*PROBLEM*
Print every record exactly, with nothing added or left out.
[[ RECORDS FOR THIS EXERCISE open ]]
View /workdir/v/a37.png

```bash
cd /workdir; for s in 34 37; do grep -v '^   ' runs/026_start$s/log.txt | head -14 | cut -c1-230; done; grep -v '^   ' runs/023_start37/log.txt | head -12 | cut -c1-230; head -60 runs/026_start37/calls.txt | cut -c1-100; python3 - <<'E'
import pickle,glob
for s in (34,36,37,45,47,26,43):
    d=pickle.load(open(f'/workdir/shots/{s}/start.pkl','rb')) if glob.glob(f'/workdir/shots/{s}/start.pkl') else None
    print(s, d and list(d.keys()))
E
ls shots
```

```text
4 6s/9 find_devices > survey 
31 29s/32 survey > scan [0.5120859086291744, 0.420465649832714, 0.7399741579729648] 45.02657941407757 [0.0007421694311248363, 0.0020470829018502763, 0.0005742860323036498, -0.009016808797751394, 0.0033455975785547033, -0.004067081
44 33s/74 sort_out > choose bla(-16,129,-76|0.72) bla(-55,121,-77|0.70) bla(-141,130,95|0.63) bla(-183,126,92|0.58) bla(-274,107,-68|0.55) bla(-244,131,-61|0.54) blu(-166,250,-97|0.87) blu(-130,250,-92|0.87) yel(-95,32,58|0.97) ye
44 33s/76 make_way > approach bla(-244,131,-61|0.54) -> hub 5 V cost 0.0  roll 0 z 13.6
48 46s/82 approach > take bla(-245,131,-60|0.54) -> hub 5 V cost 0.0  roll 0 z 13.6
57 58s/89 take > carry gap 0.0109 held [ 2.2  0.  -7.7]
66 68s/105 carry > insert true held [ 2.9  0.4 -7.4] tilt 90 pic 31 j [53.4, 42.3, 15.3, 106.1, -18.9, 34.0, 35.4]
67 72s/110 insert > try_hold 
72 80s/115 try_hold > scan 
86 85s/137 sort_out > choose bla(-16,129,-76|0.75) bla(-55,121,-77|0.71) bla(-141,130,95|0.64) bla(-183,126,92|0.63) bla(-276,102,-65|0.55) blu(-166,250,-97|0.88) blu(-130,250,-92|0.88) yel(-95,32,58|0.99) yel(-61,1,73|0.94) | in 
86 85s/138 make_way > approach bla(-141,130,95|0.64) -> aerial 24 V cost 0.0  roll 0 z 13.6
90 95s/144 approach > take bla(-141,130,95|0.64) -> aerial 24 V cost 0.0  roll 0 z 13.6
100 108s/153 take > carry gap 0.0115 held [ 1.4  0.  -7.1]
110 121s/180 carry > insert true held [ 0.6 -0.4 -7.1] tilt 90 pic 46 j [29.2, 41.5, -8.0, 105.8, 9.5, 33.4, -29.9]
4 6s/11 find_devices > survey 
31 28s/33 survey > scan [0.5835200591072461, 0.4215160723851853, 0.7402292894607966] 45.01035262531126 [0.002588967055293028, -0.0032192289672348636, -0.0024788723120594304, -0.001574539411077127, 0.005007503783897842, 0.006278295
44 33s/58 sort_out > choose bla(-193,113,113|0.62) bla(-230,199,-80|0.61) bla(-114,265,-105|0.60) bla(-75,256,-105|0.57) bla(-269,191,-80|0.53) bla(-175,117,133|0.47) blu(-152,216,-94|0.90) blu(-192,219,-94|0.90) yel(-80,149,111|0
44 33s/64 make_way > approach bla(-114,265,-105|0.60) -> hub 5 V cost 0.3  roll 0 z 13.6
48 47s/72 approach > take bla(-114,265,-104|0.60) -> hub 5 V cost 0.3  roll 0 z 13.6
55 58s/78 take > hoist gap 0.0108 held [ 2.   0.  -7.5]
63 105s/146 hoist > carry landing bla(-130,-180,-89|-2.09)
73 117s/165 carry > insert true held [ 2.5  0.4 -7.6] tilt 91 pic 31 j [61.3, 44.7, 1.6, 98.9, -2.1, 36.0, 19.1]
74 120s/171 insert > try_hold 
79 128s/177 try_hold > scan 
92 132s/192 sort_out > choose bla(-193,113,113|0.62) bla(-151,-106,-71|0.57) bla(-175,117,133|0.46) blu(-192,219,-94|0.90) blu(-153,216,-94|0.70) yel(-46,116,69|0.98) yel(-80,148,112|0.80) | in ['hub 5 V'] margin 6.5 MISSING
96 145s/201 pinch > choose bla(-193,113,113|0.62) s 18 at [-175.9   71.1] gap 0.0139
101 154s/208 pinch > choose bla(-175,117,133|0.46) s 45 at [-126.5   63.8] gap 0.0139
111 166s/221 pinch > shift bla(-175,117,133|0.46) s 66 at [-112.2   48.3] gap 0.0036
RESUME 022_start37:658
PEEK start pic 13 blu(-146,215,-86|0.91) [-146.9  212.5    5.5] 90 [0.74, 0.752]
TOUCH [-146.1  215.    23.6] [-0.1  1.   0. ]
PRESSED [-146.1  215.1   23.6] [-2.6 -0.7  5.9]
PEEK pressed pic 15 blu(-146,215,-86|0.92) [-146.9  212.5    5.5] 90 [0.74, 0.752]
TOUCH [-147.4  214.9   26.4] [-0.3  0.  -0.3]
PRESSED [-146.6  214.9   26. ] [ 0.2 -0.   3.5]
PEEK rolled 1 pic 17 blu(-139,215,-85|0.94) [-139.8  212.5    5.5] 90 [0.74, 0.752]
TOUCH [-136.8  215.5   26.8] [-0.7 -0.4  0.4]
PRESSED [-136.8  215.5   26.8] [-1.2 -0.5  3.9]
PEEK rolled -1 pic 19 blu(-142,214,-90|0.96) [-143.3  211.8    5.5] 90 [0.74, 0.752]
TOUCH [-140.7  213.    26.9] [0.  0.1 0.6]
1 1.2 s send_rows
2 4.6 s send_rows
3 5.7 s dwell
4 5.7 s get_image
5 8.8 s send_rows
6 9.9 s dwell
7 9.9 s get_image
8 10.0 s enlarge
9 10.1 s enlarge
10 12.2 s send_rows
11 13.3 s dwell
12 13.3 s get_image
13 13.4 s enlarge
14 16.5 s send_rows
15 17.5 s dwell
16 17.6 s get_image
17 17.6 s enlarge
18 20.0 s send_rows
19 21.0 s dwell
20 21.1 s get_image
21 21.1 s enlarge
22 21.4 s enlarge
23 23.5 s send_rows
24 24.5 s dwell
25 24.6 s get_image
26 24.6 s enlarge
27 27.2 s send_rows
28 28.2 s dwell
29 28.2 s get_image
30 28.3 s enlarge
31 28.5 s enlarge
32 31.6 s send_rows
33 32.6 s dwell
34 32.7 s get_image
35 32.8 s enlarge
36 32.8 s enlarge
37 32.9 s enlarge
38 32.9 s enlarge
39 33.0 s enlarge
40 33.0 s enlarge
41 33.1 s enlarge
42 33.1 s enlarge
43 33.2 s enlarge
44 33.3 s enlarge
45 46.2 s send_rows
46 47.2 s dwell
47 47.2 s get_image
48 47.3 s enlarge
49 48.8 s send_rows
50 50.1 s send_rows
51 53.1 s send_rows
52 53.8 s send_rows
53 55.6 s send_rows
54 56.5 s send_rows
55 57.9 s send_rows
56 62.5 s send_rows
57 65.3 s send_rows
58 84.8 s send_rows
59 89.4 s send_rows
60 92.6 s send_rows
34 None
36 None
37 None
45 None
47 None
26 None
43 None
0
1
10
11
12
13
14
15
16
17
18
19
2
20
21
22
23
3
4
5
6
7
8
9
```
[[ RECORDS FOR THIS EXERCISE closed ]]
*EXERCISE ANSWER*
View /workdir/v/a37.png

```bash
cd /workdir; for s in 34 37; do grep -v '^   ' runs/026_start$s/log.txt | head -14 | cut -c1-230; done; grep -v '^   ' runs/023_start37/log.txt | head -12 | cut -c1-230; head -60 runs/026_start37/calls.txt | cut -c1-100; python3 - <<'E'
import pickle,glob
for s in (34,36,37,45,47,26,43):
    d=pickle.load(open(f'/workdir/shots/{s}/start.pkl','rb')) if glob.glob(f'/workdir/shots/{s}/start.pkl') else None
    print(s, d and list(d.keys()))
E
ls shots
```

```text
4 6s/9 find_devices > survey 
31 29s/32 survey > scan [0.5120859086291744, 0.420465649832714, 0.7399741579729648] 45.02657941407757 [0.0007421694311248363, 0.0020470829018502763, 0.0005742860323036498, -0.009016808797751394, 0.0033455975785547033, -0.004067081
44 33s/74 sort_out > choose bla(-16,129,-76|0.72) bla(-55,121,-77|0.70) bla(-141,130,95|0.63) bla(-183,126,92|0.58) bla(-274,107,-68|0.55) bla(-244,131,-61|0.54) blu(-166,250,-97|0.87) blu(-130,250,-92|0.87) yel(-95,32,58|0.97) ye
44 33s/76 make_way > approach bla(-244,131,-61|0.54) -> hub 5 V cost 0.0  roll 0 z 13.6
48 46s/82 approach > take bla(-245,131,-60|0.54) -> hub 5 V cost 0.0  roll 0 z 13.6
57 58s/89 take > carry gap 0.0109 held [ 2.2  0.  -7.7]
66 68s/105 carry > insert true held [ 2.9  0.4 -7.4] tilt 90 pic 31 j [53.4, 42.3, 15.3, 106.1, -18.9, 34.0, 35.4]
67 72s/110 insert > try_hold 
72 80s/115 try_hold > scan 
86 85s/137 sort_out > choose bla(-16,129,-76|0.75) bla(-55,121,-77|0.71) bla(-141,130,95|0.64) bla(-183,126,92|0.63) bla(-276,102,-65|0.55) blu(-166,250,-97|0.88) blu(-130,250,-92|0.88) yel(-95,32,58|0.99) yel(-61,1,73|0.94) | in 
86 85s/138 make_way > approach bla(-141,130,95|0.64) -> aerial 24 V cost 0.0  roll 0 z 13.6
90 95s/144 approach > take bla(-141,130,95|0.64) -> aerial 24 V cost 0.0  roll 0 z 13.6
100 108s/153 take > carry gap 0.0115 held [ 1.4  0.  -7.1]
110 121s/180 carry > insert true held [ 0.6 -0.4 -7.1] tilt 90 pic 46 j [29.2, 41.5, -8.0, 105.8, 9.5, 33.4, -29.9]
4 6s/11 find_devices > survey 
31 28s/33 survey > scan [0.5835200591072461, 0.4215160723851853, 0.7402292894607966] 45.01035262531126 [0.002588967055293028, -0.0032192289672348636, -0.0024788723120594304, -0.001574539411077127, 0.005007503783897842, 0.006278295
44 33s/58 sort_out > choose bla(-193,113,113|0.62) bla(-230,199,-80|0.61) bla(-114,265,-105|0.60) bla(-75,256,-105|0.57) bla(-269,191,-80|0.53) bla(-175,117,133|0.47) blu(-152,216,-94|0.90) blu(-192,219,-94|0.90) yel(-80,149,111|0
44 33s/64 make_way > approach bla(-114,265,-105|0.60) -> hub 5 V cost 0.3  roll 0 z 13.6
48 47s/72 approach > take bla(-114,265,-104|0.60) -> hub 5 V cost 0.3  roll 0 z 13.6
55 58s/78 take > hoist gap 0.0108 held [ 2.   0.  -7.5]
63 105s/146 hoist > carry landing bla(-130,-180,-89|-2.09)
73 117s/165 carry > insert true held [ 2.5  0.4 -7.6] tilt 91 pic 31 j [61.3, 44.7, 1.6, 98.9, -2.1, 36.0, 19.1]
74 120s/171 insert > try_hold 
79 128s/177 try_hold > scan 
92 132s/192 sort_out > choose bla(-193,113,113|0.62) bla(-151,-106,-71|0.57) bla(-175,117,133|0.46) blu(-192,219,-94|0.90) blu(-153,216,-94|0.70) yel(-46,116,69|0.98) yel(-80,148,112|0.80) | in ['hub 5 V'] margin 6.5 MISSING
96 145s/201 pinch > choose bla(-193,113,113|0.62) s 18 at [-175.9   71.1] gap 0.0139
101 154s/208 pinch > choose bla(-175,117,133|0.46) s 45 at [-126.5   63.8] gap 0.0139
111 166s/221 pinch > shift bla(-175,117,133|0.46) s 66 at [-112.2   48.3] gap 0.0036
RESUME 022_start37:658
PEEK start pic 13 blu(-146,215,-86|0.91) [-146.9  212.5    5.5] 90 [0.74, 0.752]
TOUCH [-146.1  215.    23.6] [-0.1  1.   0. ]
PRESSED [-146.1  215.1   23.6] [-2.6 -0.7  5.9]
PEEK pressed pic 15 blu(-146,215,-86|0.92) [-146.9  212.5    5.5] 90 [0.74, 0.752]
TOUCH [-147.4  214.9   26.4] [-0.3  0.  -0.3]
PRESSED [-146.6  214.9   26. ] [ 0.2 -0.   3.5]
PEEK rolled 1 pic 17 blu(-139,215,-85|0.94) [-139.8  212.5    5.5] 90 [0.74, 0.752]
TOUCH [-136.8  215.5   26.8] [-0.7 -0.4  0.4]
PRESSED [-136.8  215.5   26.8] [-1.2 -0.5  3.9]
PEEK rolled -1 pic 19 blu(-142,214,-90|0.96) [-143.3  211.8    5.5] 90 [0.74, 0.752]
TOUCH [-140.7  213.    26.9] [0.  0.1 0.6]
1 1.2 s send_rows
2 4.6 s send_rows
3 5.7 s dwell
4 5.7 s get_image
5 8.8 s send_rows
6 9.9 s dwell
7 9.9 s get_image
8 10.0 s enlarge
9 10.1 s enlarge
10 12.2 s send_rows
11 13.3 s dwell
12 13.3 s get_image
13 13.4 s enlarge
14 16.5 s send_rows
15 17.5 s dwell
16 17.6 s get_image
17 17.6 s enlarge
18 20.0 s send_rows
19 21.0 s dwell
20 21.1 s get_image
21 21.1 s enlarge
22 21.4 s enlarge
23 23.5 s send_rows
24 24.5 s dwell
25 24.6 s get_image
26 24.6 s enlarge
27 27.2 s send_rows
28 28.2 s dwell
29 28.2 s get_image
30 28.3 s enlarge
31 28.5 s enlarge
32 31.6 s send_rows
33 32.6 s dwell
34 32.7 s get_image
35 32.8 s enlarge
36 32.8 s enlarge
37 32.9 s enlarge
38 32.9 s enlarge
39 33.0 s enlarge
40 33.0 s enlarge
41 33.1 s enlarge
42 33.1 s enlarge
43 33.2 s enlarge
44 33.3 s enlarge
45 46.2 s send_rows
46 47.2 s dwell
47 47.2 s get_image
48 47.3 s enlarge
49 48.8 s send_rows
50 50.1 s send_rows
51 53.1 s send_rows
52 53.8 s send_rows
53 55.6 s send_rows
54 56.5 s send_rows
55 57.9 s send_rows
56 62.5 s send_rows
57 65.3 s send_rows
58 84.8 s send_rows
59 89.4 s send_rows
60 92.6 s send_rows
34 None
36 None
37 None
45 None
47 None
26 None
43 None
0
1
10
11
12
13
14
15
16
17
18
19
2
20
21
22
23
3
4
5
6
7
8
9
```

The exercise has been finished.